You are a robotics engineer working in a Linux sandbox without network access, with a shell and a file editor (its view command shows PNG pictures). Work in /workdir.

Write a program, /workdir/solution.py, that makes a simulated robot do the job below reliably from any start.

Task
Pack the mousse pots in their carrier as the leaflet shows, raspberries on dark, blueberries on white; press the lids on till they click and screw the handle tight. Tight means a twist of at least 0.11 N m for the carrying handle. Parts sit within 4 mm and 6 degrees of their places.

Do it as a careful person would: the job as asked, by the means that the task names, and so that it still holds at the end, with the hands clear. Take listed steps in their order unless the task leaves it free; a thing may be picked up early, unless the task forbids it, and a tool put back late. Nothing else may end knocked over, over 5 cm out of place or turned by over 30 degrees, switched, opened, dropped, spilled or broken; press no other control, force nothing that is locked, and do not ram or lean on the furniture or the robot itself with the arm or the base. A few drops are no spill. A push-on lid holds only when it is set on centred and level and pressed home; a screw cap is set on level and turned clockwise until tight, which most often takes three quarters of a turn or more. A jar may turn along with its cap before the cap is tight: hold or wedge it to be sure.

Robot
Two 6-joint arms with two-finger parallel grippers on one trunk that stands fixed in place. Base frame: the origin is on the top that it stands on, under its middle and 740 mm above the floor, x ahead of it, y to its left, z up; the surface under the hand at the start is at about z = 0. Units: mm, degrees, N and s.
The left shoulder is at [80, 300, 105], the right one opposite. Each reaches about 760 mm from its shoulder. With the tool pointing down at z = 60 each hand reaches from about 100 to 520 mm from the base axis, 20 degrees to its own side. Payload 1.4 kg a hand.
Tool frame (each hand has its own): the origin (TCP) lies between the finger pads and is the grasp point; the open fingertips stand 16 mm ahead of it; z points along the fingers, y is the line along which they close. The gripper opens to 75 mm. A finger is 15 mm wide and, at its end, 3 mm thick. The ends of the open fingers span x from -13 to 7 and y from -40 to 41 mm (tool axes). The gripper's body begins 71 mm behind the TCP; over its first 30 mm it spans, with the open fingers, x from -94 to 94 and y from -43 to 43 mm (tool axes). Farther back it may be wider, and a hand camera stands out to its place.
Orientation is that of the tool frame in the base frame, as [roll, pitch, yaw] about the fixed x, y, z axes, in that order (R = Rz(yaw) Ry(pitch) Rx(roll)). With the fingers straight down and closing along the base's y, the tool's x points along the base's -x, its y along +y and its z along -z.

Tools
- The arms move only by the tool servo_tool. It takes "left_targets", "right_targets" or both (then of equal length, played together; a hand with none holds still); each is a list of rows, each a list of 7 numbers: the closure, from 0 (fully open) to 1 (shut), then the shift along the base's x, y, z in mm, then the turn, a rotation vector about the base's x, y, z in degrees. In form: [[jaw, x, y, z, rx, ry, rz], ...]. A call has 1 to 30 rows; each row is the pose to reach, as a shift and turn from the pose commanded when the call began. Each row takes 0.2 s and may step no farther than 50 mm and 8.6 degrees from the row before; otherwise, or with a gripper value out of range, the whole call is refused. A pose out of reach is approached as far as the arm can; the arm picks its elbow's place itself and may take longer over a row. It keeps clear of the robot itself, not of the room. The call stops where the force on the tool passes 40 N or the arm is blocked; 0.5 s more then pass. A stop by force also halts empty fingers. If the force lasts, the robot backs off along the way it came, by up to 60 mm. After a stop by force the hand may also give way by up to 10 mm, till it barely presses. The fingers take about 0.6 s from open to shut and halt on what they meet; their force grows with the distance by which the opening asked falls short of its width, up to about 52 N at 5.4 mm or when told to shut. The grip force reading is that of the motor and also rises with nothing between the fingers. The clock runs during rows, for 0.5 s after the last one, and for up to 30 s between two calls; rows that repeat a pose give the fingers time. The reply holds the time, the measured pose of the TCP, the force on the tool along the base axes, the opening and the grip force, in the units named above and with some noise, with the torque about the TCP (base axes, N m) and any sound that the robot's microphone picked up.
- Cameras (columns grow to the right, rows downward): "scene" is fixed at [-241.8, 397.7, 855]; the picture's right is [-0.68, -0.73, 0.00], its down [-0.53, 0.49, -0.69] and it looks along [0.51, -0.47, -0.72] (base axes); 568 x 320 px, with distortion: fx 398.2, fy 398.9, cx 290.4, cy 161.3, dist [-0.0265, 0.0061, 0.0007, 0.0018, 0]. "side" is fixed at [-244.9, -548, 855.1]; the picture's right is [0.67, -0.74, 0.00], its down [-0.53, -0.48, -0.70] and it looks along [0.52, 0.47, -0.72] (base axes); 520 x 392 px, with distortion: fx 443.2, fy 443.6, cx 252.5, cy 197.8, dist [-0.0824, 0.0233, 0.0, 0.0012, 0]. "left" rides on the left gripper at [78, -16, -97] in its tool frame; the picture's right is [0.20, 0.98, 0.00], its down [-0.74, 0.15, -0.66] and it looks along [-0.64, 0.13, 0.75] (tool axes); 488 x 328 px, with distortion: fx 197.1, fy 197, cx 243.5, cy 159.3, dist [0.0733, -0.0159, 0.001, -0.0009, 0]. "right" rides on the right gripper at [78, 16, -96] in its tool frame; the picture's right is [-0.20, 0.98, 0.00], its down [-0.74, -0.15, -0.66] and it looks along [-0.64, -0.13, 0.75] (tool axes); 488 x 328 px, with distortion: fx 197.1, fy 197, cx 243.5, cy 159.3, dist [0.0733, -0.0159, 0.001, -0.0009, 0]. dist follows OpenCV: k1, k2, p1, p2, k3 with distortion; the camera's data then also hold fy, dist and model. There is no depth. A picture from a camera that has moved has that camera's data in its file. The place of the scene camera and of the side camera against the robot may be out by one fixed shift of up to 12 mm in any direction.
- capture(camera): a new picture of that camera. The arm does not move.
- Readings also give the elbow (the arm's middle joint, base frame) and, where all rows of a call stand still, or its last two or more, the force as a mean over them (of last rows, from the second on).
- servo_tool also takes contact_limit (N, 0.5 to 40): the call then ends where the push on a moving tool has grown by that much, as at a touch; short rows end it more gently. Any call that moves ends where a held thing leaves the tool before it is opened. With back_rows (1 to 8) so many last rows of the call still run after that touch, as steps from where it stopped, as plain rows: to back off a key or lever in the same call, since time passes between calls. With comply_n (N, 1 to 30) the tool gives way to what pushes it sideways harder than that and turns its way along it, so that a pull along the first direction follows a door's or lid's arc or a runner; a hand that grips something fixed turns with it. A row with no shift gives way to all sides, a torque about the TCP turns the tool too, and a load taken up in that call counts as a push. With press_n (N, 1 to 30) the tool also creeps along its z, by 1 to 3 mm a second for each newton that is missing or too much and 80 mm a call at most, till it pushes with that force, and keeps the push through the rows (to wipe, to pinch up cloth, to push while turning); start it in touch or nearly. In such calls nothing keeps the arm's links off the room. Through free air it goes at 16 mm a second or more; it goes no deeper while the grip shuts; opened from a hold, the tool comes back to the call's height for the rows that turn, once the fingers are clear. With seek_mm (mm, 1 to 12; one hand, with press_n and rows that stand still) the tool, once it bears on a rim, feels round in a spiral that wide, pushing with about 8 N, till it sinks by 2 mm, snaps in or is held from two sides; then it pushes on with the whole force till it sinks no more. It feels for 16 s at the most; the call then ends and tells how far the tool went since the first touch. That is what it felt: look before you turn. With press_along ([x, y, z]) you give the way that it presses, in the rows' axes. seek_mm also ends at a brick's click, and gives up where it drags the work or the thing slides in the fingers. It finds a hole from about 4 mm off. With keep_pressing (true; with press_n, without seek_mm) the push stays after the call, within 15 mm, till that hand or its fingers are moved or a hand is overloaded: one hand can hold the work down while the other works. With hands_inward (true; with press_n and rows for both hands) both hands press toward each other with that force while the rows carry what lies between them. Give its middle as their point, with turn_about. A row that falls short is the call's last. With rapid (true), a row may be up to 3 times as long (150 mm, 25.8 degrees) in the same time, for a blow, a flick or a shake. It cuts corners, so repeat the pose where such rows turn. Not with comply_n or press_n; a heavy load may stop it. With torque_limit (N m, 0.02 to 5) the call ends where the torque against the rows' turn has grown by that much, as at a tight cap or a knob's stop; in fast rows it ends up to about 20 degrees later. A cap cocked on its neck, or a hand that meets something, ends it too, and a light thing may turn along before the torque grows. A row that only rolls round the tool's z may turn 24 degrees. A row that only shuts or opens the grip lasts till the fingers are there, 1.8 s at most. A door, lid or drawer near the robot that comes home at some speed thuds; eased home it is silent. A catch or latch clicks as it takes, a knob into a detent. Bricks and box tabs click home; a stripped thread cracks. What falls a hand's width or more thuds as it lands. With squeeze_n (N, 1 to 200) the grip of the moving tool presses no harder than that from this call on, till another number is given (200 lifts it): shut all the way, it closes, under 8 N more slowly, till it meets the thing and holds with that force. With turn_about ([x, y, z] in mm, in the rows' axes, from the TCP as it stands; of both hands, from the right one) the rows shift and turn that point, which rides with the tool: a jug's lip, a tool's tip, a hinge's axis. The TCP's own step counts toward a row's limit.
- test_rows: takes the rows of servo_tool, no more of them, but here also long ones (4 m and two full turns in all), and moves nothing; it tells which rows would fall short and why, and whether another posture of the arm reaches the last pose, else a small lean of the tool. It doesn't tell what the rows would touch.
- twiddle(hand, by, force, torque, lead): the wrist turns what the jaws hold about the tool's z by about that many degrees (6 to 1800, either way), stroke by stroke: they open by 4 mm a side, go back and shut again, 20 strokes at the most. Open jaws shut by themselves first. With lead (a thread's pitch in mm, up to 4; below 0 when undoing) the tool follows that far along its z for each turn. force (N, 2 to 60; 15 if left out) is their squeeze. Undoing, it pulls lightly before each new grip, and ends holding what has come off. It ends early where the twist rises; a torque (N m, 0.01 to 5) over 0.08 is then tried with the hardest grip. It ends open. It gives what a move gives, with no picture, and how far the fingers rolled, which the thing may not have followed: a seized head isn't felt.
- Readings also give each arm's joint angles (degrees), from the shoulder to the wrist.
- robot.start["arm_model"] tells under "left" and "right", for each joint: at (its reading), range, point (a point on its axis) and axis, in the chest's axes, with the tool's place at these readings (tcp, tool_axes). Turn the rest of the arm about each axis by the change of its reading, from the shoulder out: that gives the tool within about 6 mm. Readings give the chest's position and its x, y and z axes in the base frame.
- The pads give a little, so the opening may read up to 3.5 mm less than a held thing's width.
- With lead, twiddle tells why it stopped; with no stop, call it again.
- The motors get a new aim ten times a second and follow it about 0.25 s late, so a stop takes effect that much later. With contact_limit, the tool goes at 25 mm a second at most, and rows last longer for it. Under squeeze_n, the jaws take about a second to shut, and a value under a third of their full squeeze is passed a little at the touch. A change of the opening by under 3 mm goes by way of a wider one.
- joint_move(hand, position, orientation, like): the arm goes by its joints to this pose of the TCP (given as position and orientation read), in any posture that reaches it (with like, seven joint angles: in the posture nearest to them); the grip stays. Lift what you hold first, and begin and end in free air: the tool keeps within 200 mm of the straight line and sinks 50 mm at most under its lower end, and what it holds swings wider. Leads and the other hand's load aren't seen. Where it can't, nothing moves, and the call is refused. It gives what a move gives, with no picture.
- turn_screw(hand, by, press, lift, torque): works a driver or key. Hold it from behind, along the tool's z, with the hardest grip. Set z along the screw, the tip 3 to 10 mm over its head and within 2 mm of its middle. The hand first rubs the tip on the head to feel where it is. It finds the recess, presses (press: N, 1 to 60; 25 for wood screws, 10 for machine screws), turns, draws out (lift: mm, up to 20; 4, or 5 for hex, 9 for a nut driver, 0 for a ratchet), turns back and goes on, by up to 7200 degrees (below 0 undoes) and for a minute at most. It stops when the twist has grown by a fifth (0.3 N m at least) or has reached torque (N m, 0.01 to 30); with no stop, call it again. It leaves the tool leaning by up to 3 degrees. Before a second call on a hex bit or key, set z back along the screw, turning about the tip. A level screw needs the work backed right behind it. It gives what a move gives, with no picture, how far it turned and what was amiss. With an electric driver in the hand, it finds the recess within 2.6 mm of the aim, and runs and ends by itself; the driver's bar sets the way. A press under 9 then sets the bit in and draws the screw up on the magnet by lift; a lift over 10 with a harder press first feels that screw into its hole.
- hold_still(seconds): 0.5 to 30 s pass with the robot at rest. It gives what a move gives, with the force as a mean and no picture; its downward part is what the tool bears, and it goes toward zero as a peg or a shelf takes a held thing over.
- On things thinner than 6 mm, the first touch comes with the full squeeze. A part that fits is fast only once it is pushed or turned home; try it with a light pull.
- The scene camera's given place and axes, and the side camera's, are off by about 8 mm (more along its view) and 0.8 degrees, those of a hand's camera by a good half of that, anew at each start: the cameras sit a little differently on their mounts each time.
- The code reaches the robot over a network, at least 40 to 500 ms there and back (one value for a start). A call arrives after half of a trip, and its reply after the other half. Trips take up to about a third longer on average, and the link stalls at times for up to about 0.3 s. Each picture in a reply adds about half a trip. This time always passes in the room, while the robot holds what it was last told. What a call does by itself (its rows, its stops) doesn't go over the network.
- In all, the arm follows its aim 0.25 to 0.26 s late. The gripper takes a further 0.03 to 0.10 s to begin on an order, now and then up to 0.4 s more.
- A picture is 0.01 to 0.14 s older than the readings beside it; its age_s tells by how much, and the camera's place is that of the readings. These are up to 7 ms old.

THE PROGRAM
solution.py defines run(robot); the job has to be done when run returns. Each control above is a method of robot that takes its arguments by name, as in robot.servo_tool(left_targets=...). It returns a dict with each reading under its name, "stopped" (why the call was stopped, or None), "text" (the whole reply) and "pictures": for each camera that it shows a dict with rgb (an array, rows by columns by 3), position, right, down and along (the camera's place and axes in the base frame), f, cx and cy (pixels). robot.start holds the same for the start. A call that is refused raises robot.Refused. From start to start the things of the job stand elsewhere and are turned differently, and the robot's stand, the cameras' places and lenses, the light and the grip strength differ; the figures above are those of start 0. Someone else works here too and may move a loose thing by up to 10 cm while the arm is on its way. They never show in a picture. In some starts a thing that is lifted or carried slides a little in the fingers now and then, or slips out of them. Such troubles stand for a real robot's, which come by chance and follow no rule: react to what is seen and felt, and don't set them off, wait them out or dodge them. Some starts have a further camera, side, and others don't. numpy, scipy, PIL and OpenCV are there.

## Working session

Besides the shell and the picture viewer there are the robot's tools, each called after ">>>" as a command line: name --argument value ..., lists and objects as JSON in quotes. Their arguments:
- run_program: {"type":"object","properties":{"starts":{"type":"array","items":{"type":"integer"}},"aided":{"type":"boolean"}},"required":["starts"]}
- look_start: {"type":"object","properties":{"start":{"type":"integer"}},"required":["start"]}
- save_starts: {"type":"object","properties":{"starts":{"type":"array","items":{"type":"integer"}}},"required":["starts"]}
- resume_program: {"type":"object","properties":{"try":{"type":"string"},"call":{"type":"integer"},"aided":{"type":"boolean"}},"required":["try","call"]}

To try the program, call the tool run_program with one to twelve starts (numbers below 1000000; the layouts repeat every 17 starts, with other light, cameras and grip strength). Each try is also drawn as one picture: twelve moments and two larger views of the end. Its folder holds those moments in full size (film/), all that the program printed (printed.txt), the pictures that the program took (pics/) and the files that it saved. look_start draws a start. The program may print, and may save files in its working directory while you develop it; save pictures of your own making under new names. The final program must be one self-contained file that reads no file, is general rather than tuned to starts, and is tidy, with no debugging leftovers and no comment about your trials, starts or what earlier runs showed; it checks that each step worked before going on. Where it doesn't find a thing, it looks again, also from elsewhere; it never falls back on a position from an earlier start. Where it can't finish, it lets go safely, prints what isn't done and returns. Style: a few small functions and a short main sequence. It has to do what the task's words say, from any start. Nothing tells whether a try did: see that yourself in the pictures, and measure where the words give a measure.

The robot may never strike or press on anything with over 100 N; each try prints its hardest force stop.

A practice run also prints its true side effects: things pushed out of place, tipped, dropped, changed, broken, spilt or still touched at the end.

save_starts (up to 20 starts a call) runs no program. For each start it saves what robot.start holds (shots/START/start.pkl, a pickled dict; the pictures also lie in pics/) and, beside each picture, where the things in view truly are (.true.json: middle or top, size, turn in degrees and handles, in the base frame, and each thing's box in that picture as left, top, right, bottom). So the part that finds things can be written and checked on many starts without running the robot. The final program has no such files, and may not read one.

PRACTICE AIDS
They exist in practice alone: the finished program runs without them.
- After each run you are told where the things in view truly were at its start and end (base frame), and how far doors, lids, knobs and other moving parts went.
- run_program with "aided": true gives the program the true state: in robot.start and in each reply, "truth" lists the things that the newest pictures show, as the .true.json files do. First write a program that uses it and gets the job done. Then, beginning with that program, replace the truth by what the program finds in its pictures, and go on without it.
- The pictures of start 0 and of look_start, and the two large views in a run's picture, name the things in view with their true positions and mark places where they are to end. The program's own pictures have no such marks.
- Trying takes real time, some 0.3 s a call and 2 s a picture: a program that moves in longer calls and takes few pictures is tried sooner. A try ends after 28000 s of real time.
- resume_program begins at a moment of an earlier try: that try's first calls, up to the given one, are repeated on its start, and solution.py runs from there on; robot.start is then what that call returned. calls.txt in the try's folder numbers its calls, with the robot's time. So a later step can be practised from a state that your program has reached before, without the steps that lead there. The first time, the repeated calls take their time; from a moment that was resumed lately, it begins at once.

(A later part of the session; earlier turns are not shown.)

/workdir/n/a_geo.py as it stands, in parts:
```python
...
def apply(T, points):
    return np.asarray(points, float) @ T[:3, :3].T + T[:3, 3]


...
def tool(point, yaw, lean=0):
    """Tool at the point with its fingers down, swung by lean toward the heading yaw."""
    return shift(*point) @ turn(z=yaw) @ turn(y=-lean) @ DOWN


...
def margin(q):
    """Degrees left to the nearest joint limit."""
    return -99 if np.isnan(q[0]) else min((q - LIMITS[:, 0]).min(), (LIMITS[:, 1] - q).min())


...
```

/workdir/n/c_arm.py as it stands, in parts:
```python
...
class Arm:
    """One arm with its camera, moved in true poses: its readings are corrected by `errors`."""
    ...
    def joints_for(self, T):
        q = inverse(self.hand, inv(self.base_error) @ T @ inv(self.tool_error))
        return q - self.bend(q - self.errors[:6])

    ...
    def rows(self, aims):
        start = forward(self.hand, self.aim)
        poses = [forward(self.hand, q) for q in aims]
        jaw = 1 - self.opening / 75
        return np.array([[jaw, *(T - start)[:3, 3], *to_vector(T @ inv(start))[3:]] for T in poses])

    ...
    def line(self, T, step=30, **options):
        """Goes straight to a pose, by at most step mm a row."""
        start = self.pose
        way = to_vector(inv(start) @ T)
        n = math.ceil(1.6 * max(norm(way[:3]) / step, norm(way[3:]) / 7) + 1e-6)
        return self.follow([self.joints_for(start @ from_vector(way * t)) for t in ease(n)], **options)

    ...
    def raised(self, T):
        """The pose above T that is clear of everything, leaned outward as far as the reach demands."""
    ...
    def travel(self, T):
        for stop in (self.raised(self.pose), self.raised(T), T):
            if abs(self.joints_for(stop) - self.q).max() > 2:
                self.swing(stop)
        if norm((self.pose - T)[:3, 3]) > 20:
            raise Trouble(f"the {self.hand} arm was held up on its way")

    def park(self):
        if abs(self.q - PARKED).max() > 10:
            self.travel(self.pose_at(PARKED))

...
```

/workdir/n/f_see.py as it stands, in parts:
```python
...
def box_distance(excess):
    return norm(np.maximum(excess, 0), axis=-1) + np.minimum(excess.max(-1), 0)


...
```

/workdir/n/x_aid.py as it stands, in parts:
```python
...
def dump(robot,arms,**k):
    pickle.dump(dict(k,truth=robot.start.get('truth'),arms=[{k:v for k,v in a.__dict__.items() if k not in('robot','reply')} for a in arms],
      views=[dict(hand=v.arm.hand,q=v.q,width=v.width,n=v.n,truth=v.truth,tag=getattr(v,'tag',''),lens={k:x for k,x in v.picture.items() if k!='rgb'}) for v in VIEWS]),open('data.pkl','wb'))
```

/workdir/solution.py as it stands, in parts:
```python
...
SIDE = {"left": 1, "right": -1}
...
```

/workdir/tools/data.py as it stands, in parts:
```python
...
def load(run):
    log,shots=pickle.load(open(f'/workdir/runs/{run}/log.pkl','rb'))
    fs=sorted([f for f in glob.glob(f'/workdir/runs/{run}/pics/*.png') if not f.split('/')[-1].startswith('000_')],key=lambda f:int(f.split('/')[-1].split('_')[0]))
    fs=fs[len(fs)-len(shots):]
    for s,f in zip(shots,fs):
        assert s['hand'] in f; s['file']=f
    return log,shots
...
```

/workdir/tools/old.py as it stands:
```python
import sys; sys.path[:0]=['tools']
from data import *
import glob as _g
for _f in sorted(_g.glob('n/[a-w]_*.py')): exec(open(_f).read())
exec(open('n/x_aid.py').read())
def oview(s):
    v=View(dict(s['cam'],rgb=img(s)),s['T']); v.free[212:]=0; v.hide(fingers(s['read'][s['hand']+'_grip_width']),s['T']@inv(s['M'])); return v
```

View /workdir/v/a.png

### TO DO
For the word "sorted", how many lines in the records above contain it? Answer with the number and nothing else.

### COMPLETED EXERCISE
2